Impact of Heatwaves on Power System Reliability and Mitigation Through Data-Driven Optimization

Abstract

Heatwaves, intensified by climate change, pose one of the most severe threats to power system reliability by simultaneously escalating electricity demand for cooling and degrading the performance of generation, transmission, and distribution infrastructure. Elevated ambient temperatures increase conductor resistance and cause thermal sag, forcing derating of line ampacity. These coupled stresses tighten reserve margins, heighten congestion, and elevate the risk of outages, with empirical data showing increases in outage frequency by approximately 4% and duration by 8% during heatwave periods. Data-driven optimization offers a powerful pathway for mitigation by leveraging high-resolution weather forecasts, historical outage records, SCADA/PMU telemetry, and climate projections to inform adaptive decision-making in unit commitment, economic dispatch, and transmission operations.

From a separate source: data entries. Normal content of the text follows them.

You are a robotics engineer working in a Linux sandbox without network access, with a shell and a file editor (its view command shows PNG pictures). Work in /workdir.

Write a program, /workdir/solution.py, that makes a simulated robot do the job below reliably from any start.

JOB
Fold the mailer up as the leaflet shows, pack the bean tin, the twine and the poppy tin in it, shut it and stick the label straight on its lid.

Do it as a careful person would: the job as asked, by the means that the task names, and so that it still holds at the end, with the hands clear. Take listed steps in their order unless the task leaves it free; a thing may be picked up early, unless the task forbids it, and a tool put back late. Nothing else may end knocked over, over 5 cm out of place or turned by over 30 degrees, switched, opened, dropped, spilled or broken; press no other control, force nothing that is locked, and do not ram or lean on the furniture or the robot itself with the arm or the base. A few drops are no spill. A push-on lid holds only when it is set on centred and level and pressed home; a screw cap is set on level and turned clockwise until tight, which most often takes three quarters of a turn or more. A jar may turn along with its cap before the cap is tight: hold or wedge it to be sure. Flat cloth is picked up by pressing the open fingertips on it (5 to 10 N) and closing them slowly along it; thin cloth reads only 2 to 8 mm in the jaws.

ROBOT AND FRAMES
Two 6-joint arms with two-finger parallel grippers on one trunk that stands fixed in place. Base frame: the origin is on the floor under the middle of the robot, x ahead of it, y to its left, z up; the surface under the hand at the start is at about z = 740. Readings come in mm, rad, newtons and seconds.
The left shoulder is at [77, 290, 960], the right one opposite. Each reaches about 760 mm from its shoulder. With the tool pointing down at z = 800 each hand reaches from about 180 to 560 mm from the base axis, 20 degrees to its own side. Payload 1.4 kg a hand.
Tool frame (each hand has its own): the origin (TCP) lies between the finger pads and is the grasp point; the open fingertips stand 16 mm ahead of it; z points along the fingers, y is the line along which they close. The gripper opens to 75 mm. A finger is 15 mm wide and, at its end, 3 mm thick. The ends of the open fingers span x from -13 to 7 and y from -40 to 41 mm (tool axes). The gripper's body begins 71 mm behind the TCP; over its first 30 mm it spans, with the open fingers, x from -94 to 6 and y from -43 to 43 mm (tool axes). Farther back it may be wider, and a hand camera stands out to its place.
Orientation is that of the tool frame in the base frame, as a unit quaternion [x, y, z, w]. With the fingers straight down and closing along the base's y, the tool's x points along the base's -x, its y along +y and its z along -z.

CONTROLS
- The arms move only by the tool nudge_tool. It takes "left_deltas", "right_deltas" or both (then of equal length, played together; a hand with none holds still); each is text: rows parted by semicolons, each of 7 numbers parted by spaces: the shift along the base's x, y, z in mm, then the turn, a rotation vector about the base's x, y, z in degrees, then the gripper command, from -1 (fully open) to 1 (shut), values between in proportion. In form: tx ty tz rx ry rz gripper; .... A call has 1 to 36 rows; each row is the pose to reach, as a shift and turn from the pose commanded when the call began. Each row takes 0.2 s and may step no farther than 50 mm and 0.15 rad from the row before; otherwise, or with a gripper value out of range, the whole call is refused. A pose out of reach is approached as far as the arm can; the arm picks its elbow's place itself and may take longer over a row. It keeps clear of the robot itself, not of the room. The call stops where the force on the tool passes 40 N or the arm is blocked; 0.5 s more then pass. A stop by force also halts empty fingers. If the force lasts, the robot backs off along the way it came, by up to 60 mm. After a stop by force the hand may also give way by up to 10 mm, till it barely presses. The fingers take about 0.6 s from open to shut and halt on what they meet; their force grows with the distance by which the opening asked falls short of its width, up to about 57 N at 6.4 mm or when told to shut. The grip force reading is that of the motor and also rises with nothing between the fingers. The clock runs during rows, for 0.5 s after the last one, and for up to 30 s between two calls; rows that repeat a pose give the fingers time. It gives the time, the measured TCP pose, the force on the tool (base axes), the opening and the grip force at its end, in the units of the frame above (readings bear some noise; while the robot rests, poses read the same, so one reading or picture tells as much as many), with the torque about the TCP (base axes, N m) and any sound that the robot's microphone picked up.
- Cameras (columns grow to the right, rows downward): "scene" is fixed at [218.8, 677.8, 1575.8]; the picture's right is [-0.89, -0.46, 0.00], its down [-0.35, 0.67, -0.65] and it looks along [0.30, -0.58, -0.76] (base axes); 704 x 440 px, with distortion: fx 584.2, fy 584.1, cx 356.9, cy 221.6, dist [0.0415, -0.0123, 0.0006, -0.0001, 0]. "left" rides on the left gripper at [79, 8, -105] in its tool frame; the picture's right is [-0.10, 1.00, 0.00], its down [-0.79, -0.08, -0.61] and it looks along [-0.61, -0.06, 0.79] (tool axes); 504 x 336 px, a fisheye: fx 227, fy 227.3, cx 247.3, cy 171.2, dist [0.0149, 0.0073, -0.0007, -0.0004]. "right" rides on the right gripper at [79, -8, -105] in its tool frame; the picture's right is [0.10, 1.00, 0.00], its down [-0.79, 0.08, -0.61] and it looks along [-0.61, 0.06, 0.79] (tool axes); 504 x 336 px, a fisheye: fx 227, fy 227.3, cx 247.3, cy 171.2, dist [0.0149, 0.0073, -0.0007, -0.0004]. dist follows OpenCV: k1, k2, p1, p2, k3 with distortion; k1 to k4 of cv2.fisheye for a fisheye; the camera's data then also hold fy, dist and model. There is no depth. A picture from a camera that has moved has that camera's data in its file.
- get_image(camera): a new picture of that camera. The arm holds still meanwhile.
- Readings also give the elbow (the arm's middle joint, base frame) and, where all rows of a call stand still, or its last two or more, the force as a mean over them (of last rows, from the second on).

This research paper provides a comprehensive assessment of the impact of heatwaves on power system reliability and explores mitigation strategies through data-driven optimization frameworks, including stochastic programming, distributionally robust optimization (DRO), and hybrid machine learning-enhanced models. It formulates temperature-dependent mixed-integer linear programs (MILP) that incorporate dynamic line ratings (DLR), temperature-adjusted loads and generation limits, and equity-aware objectives. Case studies from major heat events demonstrate that data-driven approaches can reduce expected unserved energy by 30–60%, lower operational costs, unlock additional transmission capacity via predictive DLR, and improve equity outcomes by protecting vulnerable communities. As heatwaves become more frequent and severe, integrating data-driven optimization into operational and planning practices is essential for enhancing grid resilience, maintaining reliability, and ensuring equitable energy access under increasing thermal stress.